Last week I asserted that your imagination is crucial for your relationship with God.

Am I saying that relationship with God is just imaginary? We must clarify what we mean by the word imagination.

Have you ever heard a friend say, “It’s too good to be true”? Sometimes, the truth is better than we can imagine, as in, “I could never have imagined it!” Or even disbelief: “I just can’t believe it.”

We must be able to imagine the world as it actually is, if we wish to live in the world as it actually is. And it is in this sense of the word “imagination” that I am proposing we must imagine God. It isn’t that God’s existence depends on us sustaining Him by imagining Him, but rather to live in relationship to Him fully we must engage ourselves fully with Him, including our imagination. In this context, imagination does not mean “unreal, fanciful, or just imaginary”, but rather is dealing with “that which we can grasp.” We can only grasp things if they fit into the narrative with which we make sense of the world.

Two distinct meanings of the word imagine: one creates. This is generative imagination. The other grasps. A year ago I was given a shock of news that a friend had suddenly passed away. I might’ve fairly reeled from it and said, “I just can’t believe it.” Disbelief or denial is the first stage of grief. I couldn’t imagine it to be true, even with the facts presented.

The imagination that creates may be described in the phrase, “I imagined a turquoise elephant with laser beams for eyes.” Or, “I had a dream last night.” Imagination that creates is full of things that cannot be, or are not yet. Imagination that grasps is full of things that are, or were, or might be.

The imagination that grasps is attempting to synthesize, to fit new shapes into the puzzle-picture of your life. This does not mean that the imagination is always true; but it does mean that the imagination is one way to see and handle and digest truth.

Without imagination, the truth cannot be fully known.

Imagining the Unseeable

It’s easy to imagine what you’ve already experienced.

A small child cannot imagine ice cream until he or she has had it. Then the child will go on dreaming about it constantly: yet only because the child’s imagination has expanded to include such delights as ice cream (this ties in with desire: see last week’s essay). (Also, giving up gluten, dairy, and red meat is only hard for me because my imagination knows what they are and therefore commends these things to my intellect. Silly imagination!)

Now, how do you imagine something you haven’t yet experienced? It’s impossible! At least, impossible to do it perfectly. What we find is that scripture is full of language which takes what we do know and uses it to bridge out to what we don’t. “The Kingdom of Heaven is like yeast that a woman took and mixed into about sixty pounds of flour until it worked all through the dough.” “And I heard a sound from heaven like the roar of rushing waters and like a loud peal of thunder.

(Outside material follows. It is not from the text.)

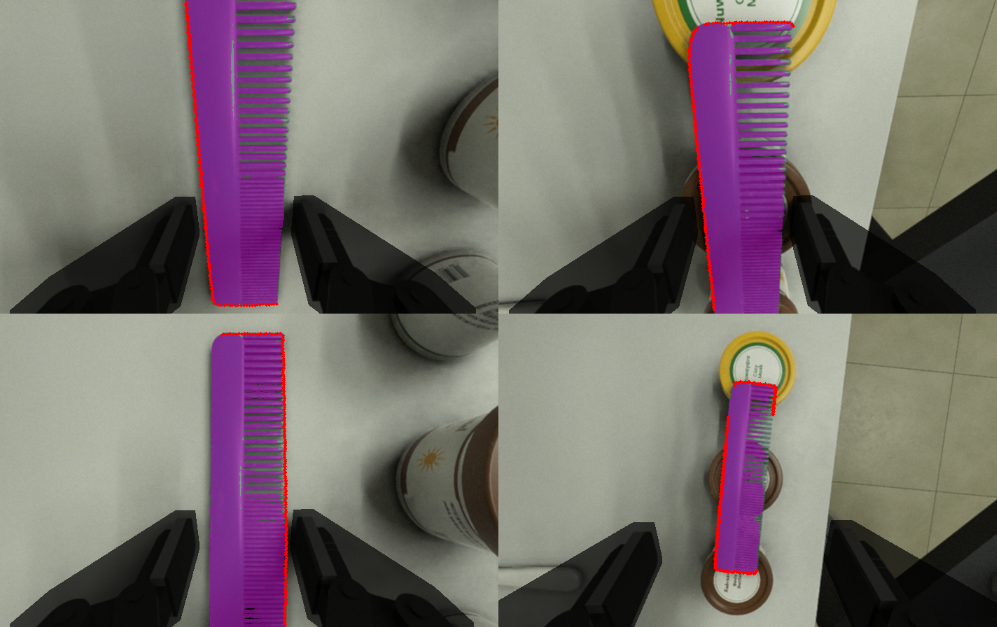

The sound I heard was like that of harpists playing their harps.”

Whatever these (seemingly contradictory) things are actually in reference to is hard to describe - because our experience is too limited to grasp them. That’s why Jesus and John used metaphors. This is how we gain “Eyes to see, ears to hear.”

*We need a source of light to illuminate the real world, which we’ve mistaken for all the shadows.

And this is why relating to God can feel so hard. He is not the same as anyone we have run into.

Picture a color that doesn’t exist.

Describe a completely new flavor to a friend who hasn’t tasted it - without likening it to any other food.1

Pretty hard, right?

The best way to introduce someone to a sound they have never heard is to say it is like another one which they have heard (this is usually much more effective than describing it via technical language, unless we are talking to a musician or audio technician who is catechized in the language of frequencies).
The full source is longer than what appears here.